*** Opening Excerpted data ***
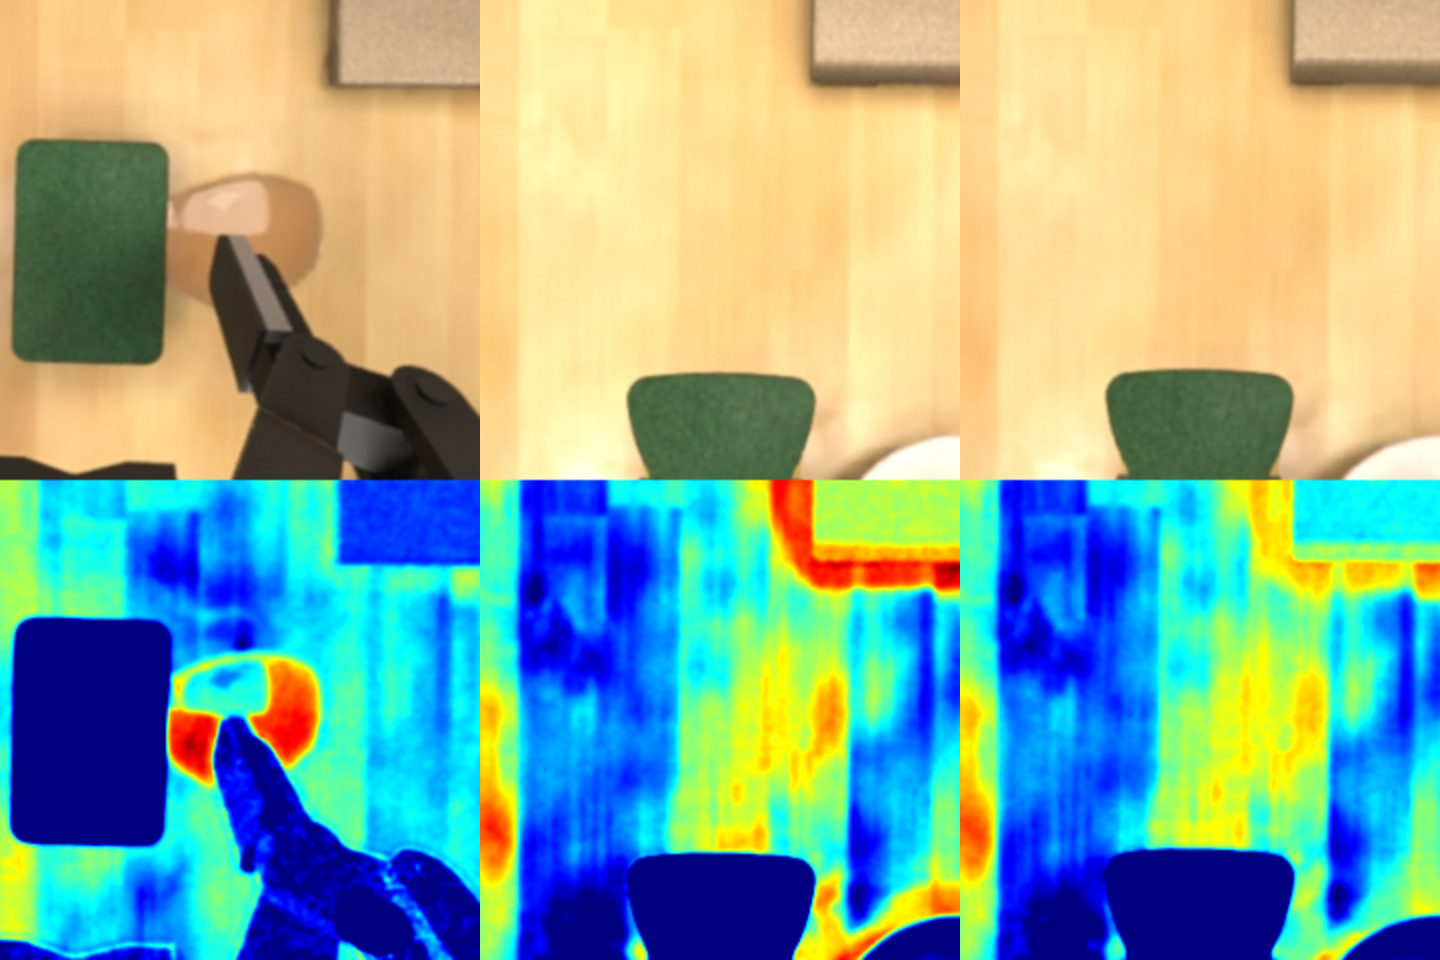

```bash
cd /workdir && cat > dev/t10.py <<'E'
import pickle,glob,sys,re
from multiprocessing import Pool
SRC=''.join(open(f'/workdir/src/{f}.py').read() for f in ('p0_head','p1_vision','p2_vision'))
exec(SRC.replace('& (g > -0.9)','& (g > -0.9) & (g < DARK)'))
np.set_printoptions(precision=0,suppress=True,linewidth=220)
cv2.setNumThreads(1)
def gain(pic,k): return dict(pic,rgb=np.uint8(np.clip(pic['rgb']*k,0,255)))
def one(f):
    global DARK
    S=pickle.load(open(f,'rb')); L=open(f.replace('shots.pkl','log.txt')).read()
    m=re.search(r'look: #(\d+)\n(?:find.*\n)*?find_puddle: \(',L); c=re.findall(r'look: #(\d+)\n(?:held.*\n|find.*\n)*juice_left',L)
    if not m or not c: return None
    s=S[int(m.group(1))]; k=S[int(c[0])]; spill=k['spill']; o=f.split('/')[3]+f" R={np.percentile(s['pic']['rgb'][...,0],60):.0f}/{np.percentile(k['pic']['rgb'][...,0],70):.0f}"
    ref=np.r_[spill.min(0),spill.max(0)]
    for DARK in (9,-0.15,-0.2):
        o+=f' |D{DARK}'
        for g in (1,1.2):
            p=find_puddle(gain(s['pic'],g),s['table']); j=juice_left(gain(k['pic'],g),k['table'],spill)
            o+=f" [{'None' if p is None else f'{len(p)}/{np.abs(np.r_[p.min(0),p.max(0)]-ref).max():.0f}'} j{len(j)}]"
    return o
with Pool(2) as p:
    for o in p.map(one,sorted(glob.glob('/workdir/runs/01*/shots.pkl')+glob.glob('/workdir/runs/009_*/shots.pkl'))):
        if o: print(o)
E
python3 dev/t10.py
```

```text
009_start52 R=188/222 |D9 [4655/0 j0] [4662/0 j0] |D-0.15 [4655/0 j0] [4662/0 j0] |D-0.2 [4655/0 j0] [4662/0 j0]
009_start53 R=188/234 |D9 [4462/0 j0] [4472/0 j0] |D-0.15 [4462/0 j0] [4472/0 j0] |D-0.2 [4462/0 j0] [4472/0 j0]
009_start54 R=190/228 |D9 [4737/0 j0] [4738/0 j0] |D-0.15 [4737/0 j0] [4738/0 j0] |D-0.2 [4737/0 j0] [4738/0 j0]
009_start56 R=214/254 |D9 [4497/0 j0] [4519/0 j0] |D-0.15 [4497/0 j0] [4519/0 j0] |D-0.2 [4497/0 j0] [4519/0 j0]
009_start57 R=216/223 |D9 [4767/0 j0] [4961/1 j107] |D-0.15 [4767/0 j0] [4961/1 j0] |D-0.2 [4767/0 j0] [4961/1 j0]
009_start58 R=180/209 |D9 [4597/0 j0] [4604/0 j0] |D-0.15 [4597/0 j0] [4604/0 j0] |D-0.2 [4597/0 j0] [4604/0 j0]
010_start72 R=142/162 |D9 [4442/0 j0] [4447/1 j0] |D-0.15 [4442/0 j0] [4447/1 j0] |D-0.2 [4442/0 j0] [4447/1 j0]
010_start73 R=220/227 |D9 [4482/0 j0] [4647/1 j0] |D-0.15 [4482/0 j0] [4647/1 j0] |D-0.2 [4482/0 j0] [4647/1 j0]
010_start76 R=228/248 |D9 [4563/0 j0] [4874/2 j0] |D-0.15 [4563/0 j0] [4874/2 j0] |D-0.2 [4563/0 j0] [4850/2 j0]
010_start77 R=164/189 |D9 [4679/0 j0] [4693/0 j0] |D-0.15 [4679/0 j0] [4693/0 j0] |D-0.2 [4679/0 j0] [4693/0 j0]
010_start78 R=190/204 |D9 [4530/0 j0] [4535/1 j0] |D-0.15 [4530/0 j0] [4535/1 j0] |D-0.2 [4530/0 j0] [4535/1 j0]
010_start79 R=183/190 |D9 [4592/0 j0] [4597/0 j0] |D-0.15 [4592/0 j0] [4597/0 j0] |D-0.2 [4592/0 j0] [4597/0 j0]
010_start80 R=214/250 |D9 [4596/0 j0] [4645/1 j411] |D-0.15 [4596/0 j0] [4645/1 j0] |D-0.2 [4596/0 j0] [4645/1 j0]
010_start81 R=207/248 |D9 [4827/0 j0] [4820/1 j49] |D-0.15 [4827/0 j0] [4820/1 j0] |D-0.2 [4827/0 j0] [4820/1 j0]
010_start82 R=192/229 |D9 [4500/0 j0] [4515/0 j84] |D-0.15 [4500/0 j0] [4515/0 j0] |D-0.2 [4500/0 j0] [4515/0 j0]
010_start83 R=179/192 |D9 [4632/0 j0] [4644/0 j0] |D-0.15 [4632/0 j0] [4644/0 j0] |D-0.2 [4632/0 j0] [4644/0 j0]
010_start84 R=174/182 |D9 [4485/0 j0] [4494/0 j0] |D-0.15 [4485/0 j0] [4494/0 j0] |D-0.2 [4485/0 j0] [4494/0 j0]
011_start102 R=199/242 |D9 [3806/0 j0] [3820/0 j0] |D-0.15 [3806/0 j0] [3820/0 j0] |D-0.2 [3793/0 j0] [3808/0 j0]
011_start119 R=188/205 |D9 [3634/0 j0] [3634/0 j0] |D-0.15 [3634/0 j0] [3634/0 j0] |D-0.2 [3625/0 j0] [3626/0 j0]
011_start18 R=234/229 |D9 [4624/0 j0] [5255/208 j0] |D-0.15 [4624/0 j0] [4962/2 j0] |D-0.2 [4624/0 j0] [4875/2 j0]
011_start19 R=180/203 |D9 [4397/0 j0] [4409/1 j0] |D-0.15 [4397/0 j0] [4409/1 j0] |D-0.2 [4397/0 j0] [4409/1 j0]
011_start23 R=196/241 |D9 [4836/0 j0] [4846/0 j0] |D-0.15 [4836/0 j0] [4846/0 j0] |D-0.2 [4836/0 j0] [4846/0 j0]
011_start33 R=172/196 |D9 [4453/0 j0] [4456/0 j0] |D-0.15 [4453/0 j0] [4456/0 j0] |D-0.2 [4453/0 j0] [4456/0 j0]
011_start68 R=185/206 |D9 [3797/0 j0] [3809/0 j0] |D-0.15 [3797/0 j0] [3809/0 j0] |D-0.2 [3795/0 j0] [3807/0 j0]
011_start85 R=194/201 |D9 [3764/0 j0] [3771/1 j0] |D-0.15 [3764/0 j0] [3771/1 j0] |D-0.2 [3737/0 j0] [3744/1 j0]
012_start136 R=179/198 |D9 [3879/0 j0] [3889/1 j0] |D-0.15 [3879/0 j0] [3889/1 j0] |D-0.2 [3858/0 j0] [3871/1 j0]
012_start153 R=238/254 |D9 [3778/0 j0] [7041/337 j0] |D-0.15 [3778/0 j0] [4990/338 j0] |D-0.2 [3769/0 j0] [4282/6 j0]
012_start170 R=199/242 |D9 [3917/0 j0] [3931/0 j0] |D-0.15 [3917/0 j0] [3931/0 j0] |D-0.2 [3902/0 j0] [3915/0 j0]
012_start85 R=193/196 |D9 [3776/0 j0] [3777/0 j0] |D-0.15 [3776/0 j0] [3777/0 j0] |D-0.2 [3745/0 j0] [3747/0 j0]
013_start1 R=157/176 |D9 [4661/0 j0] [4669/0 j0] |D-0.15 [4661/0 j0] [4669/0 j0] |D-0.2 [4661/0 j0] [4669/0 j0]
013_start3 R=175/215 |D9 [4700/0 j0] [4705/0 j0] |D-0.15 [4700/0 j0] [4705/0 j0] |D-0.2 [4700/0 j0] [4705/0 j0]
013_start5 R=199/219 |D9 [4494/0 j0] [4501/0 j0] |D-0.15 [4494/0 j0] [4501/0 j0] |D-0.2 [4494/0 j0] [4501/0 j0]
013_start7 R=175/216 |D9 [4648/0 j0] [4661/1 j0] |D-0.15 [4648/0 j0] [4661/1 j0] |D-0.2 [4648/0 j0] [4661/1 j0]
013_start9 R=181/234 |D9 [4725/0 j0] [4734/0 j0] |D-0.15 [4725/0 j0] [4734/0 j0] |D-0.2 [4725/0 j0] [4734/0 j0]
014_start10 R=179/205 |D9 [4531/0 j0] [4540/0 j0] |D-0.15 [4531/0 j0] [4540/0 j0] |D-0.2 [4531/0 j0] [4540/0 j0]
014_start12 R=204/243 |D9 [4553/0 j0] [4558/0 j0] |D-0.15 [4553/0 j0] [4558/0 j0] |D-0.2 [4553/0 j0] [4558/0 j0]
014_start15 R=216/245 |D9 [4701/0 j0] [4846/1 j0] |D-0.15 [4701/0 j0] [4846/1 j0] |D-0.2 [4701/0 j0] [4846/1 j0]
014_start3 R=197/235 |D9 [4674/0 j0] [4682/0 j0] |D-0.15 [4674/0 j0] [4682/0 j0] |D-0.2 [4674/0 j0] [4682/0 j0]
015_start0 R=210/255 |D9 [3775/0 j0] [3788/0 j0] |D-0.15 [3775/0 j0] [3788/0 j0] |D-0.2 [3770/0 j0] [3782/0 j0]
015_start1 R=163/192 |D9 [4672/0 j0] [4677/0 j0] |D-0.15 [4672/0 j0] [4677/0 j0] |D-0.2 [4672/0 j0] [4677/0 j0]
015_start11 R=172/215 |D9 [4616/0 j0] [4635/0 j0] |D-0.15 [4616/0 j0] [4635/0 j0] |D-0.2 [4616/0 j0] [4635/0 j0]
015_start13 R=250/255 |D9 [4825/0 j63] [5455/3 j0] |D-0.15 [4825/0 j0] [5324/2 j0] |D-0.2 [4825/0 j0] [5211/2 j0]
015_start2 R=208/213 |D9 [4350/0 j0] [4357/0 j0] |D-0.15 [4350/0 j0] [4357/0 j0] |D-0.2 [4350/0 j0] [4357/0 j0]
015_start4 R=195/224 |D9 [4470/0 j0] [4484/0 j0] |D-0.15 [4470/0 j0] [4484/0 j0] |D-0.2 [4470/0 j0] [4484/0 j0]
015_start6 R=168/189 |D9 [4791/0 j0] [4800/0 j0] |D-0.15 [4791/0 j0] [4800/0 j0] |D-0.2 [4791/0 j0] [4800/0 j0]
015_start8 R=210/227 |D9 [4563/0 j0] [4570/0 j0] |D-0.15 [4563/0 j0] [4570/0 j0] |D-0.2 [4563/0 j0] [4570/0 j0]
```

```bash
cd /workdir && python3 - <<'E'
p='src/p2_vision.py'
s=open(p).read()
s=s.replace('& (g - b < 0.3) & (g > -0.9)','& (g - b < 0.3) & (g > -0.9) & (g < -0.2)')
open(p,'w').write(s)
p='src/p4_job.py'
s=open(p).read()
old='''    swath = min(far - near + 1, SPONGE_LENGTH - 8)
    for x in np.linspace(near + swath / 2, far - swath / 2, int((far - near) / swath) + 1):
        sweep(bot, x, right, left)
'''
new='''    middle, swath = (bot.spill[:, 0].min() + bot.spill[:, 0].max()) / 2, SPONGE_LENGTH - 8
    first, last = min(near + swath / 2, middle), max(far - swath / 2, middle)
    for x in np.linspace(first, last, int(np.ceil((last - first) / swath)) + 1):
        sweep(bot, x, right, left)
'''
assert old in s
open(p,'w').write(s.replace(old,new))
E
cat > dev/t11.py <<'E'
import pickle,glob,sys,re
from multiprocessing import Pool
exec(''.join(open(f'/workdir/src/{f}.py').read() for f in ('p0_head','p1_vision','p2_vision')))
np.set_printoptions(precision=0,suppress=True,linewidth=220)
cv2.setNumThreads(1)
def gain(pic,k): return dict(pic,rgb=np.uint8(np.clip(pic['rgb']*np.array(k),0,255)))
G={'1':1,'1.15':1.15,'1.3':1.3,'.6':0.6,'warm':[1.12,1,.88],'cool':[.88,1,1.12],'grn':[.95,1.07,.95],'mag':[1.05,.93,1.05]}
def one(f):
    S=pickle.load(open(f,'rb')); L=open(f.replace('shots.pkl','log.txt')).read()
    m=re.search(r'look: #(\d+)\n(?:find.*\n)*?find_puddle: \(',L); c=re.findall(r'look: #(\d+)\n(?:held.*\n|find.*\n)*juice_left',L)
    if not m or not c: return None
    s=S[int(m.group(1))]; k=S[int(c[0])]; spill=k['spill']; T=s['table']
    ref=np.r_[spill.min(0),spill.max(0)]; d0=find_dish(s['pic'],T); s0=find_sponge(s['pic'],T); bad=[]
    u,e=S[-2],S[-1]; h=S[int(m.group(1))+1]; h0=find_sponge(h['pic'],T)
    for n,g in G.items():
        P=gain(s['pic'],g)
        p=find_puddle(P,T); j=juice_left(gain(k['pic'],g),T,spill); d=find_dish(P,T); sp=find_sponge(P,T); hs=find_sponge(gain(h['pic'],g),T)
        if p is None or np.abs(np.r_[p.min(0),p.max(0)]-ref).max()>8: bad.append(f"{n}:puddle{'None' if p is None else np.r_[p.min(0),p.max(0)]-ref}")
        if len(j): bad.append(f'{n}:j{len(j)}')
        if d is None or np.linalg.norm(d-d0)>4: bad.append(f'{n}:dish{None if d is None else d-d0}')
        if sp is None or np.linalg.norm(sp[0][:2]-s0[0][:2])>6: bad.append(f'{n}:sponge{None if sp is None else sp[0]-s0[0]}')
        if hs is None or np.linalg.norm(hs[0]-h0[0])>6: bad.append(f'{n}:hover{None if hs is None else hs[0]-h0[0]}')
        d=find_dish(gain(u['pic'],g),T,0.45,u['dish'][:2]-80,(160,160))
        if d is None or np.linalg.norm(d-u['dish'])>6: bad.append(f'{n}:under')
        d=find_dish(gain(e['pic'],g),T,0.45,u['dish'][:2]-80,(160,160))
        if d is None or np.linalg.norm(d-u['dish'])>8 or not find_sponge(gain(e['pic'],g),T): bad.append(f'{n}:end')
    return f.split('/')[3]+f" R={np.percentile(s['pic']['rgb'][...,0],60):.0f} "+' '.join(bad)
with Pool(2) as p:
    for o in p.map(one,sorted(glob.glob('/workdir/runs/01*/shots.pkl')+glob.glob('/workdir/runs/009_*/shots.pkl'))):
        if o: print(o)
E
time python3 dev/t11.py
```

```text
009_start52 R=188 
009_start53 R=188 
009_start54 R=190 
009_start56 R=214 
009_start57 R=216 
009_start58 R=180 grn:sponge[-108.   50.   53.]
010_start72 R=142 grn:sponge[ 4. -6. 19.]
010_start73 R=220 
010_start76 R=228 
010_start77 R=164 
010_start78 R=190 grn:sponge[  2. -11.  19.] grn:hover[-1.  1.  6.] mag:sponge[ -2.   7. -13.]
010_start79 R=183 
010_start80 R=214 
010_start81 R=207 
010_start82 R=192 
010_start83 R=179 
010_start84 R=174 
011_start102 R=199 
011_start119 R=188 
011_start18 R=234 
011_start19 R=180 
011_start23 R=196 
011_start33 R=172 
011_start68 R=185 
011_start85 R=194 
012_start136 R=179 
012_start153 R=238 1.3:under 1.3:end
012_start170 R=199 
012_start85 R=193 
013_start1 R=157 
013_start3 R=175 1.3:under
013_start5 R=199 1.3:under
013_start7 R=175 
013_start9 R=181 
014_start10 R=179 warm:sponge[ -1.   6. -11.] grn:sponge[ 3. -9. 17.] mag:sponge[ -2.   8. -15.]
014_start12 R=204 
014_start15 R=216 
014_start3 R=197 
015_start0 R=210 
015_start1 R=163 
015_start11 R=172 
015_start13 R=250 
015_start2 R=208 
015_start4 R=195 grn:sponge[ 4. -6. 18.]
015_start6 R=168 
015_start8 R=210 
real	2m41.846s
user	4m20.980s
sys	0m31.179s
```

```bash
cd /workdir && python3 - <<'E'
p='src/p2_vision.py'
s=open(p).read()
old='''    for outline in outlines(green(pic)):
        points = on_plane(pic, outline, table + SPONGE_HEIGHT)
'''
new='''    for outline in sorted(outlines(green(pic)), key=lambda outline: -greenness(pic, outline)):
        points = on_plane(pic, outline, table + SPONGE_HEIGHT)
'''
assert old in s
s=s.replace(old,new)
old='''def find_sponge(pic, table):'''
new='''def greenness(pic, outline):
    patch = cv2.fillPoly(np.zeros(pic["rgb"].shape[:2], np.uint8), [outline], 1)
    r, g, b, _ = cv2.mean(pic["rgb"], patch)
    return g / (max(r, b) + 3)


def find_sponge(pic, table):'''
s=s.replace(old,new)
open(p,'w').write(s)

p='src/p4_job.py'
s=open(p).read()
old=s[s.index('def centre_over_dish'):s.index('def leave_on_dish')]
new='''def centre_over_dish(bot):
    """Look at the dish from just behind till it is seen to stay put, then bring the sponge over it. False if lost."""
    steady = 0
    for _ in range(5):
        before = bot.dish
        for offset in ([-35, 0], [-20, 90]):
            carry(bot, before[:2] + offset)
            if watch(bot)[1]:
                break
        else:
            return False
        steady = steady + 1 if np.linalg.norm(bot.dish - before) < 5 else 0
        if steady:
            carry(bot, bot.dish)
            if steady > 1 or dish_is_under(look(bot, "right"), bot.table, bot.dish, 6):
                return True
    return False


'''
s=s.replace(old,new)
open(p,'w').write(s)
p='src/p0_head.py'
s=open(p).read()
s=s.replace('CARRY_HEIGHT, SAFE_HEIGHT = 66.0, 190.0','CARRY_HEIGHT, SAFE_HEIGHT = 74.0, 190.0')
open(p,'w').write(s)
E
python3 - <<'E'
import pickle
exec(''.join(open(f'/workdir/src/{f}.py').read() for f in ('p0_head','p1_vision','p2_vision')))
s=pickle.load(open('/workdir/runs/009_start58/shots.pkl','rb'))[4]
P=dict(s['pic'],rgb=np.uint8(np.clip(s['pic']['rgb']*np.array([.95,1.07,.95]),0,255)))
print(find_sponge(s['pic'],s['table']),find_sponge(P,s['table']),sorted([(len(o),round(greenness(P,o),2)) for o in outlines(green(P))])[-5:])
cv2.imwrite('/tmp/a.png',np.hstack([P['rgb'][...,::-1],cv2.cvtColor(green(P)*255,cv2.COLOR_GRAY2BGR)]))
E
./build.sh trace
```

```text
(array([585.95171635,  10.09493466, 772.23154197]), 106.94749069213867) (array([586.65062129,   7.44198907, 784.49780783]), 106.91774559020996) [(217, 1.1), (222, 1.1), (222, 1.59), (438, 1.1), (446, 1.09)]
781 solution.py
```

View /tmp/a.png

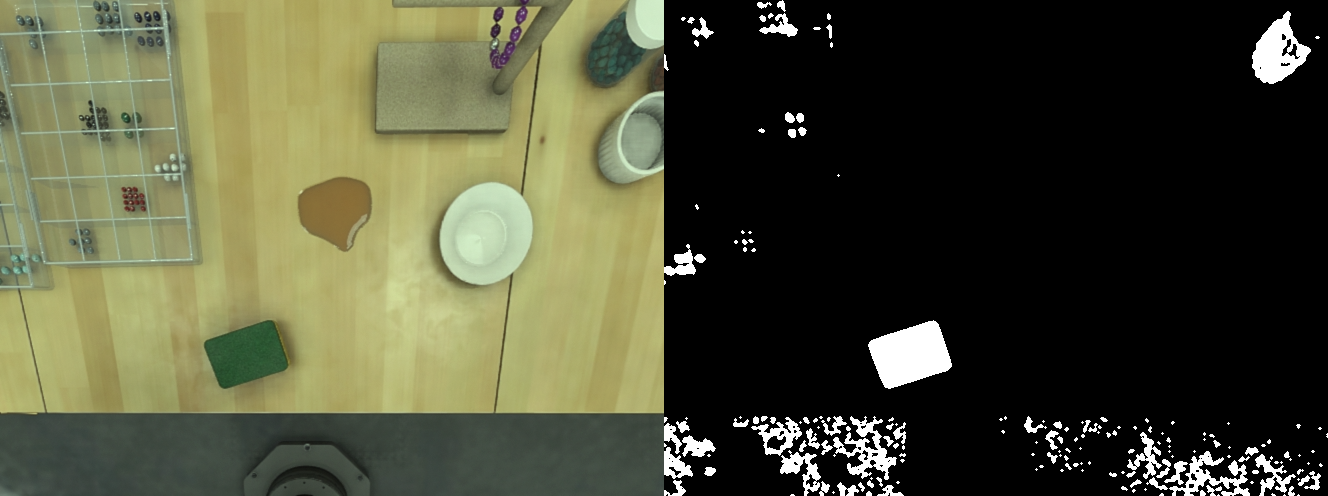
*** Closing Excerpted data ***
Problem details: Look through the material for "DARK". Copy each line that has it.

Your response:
exec(SRC.replace('& (g > -0.9)','& (g > -0.9) & (g < DARK)'))
    global DARK
    for DARK in (9,-0.15,-0.2):
        o+=f' |D{DARK}'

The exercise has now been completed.